Currently OH2 is installed on the same raspberry. Sometimes I switch by stopping OH1 and starting OH2. I do not include/exclude devices, because it will break the system. Important is that all devices will be recognized and are operable. Among others Fibaro dimmer, switches, roller shutter, binary sensors, zwave.me usb stick and the famous WALLC-S)
I will run the latest OH2 today, to see what happens( without the inclusion / exclusion steps). Let you know what happened.
In reality, lowering the wakeup won’t really help much. If you change from never to 1 week, it might reduce life by a few days. If you change from a week to a day, again, you might loose a small amount, but it won’t be noticable - even dropping down to an hour will only make a small amount of difference to life.

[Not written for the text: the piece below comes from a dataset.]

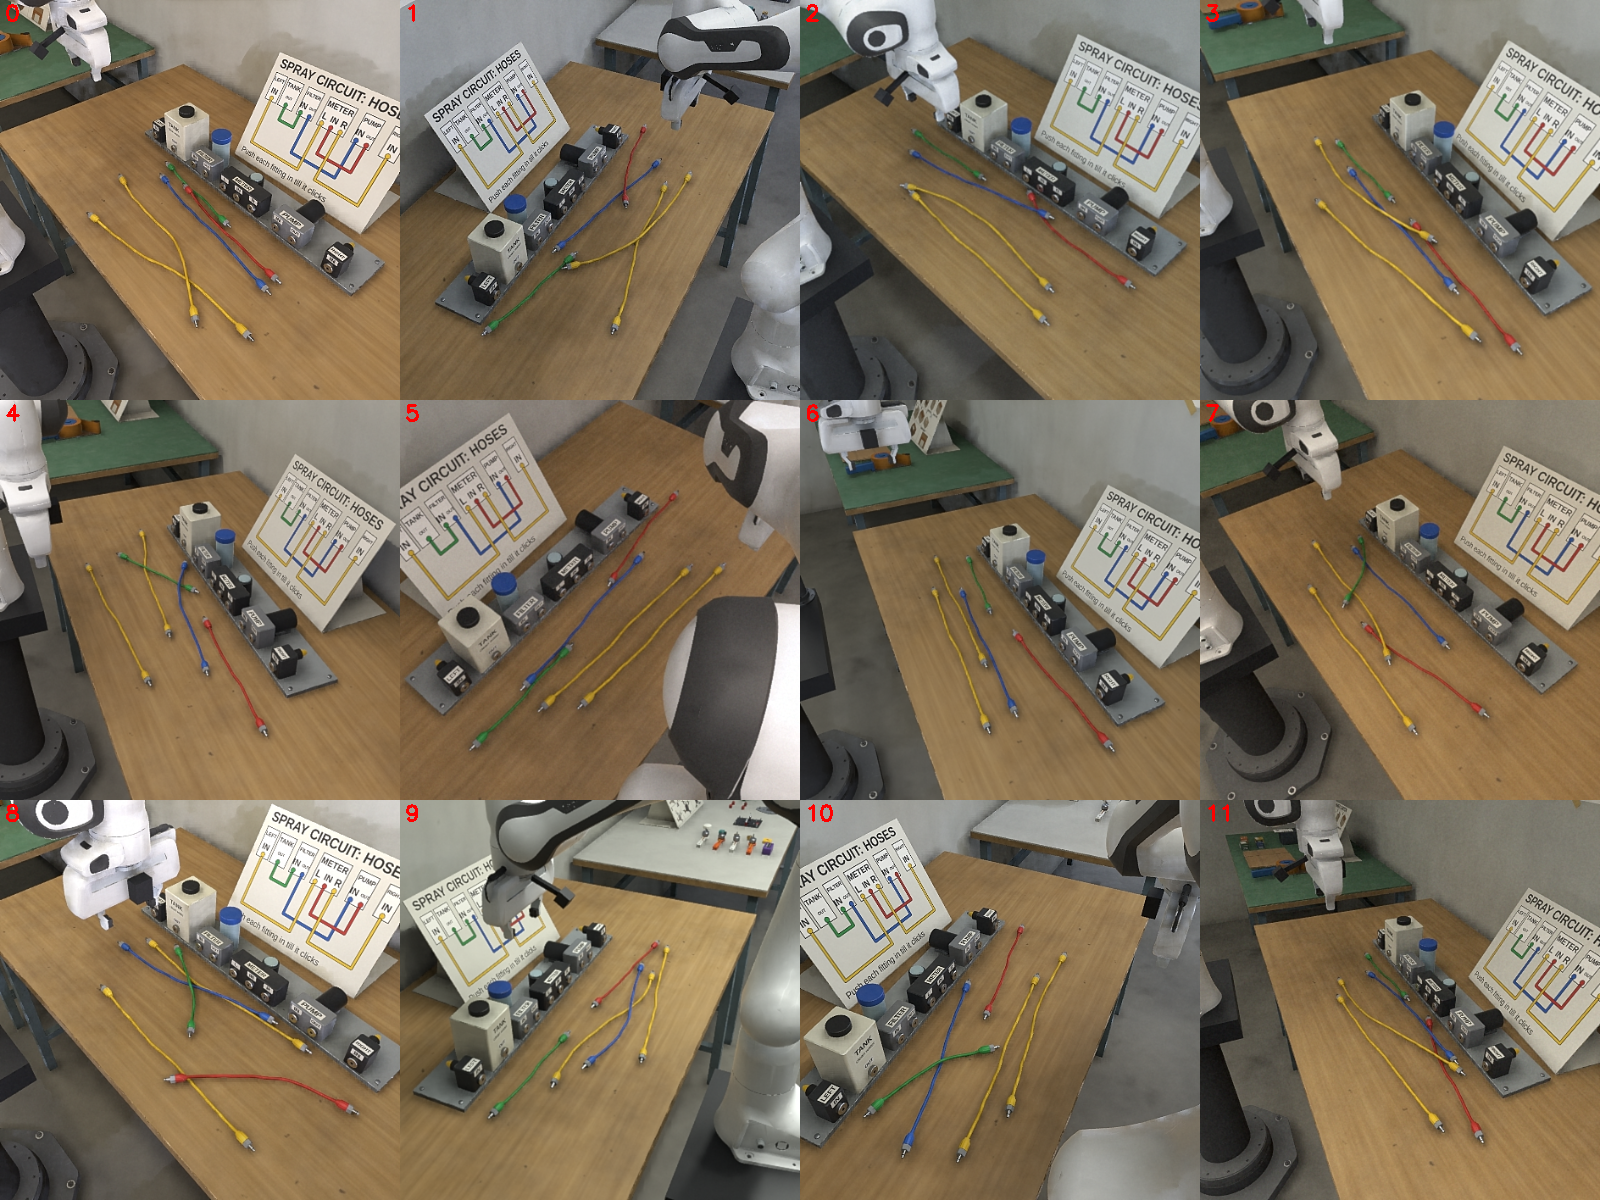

As you start to reduce further, you will then see significant reduction.
I use 1 hour on my devices and get 1 1/2 to 2 years life on devices like door sensors and motion sensors…
This will be interesting, thanks - can you grab a debug logfile as well please
Maybe you have already added this, @jeroenvdwaal but just for your convenience:
To get a separate z-wave.log in OH2 add the lines below to : runtime/karaf/etc/org.ops4j.pax.logging.cfg
Thanks for logging settings! I did some testing with the latest cloudbees build. I was able to add a new Thing, called called WALLC-S. So that is nice to start with.
It is recognized with the correct configuration: for four groups A, B, C and D. Three groups are sending scene numbers and the other group is associated with a fibaro dimmer.
After the device is accepted as a Thing, the following appears:
I am not sure what to expect. I think that there should only one scene activation entry. When I push the different switches on the WALLC-S, both the scene activation numbers are changing simultaneously.
All scenes of the three groups are reported.
The dimmer configuration seems to be correct. However it is not updated when I push the buttons. In the log some error warning is shown:
@dries_dokter: Sorry for a short hijack of this thread: When I use your commands to get a separate zwave.log, I indeed will get an own log, but (nearly) all zwave commands are also still logged in the openhab.cfg. Can you confirm this?
Until now I only have made a restart of the openhab service. Maybe I need a full reboot?
The device was recognized after a manual wake-up. First as an unknown device. After the wake-up it became a WALLC-S. Tomorrow I will repeat the test and provide a zwave log file.
I hate to say it, but it’s topics like this that make me wary of trying zwave rather than just simple Wi-Fi devices that have always just worked for me.
I wonder what actual proportion of zwave installs are so problematic? I’d this just a rare case, or is it just really hit and miss? I’ve never once had problems with wemo or wireless tag devices.
I think it is either: me doing something wrong / something not quite as it should be in OH2 / both at the same time. Nothing to do with the principle of zwave.
Looking at how things work in OH1.8 (without any problems, repeatable) I gladly recommend zwave devices to anyone.
Looking at how things could work in OH2: it looks even better than OH1.8… Great thing about zwave: you have all these devices from different manufacturers that all use the same protocol…
But then again, the great thing about OH is: you can pick whatever you want and integrate it to your system…
So, I think the problem is still what I said earlier - when the NIF is received, the binding treats this as a wakeup and sends the request to set the parameter. I don’t think that the device is really awake at this stage, so it isn’t received. In OH1, when the WAKEUP is received, the binding retries the message immediately and we get a response, but in OH2, it doesn’t retry and it times out.
It’s the only difference I can see. In both cases the binding sends exactly the same data, so I don’t think it’s related to what is sent, but more likely, when it is sent.
@chris, I understand your analysis. Looking at the log, that indeed appears to be happening…
But how, in your opinion, would I (we) deal with this? What is your proposal on that (if any)?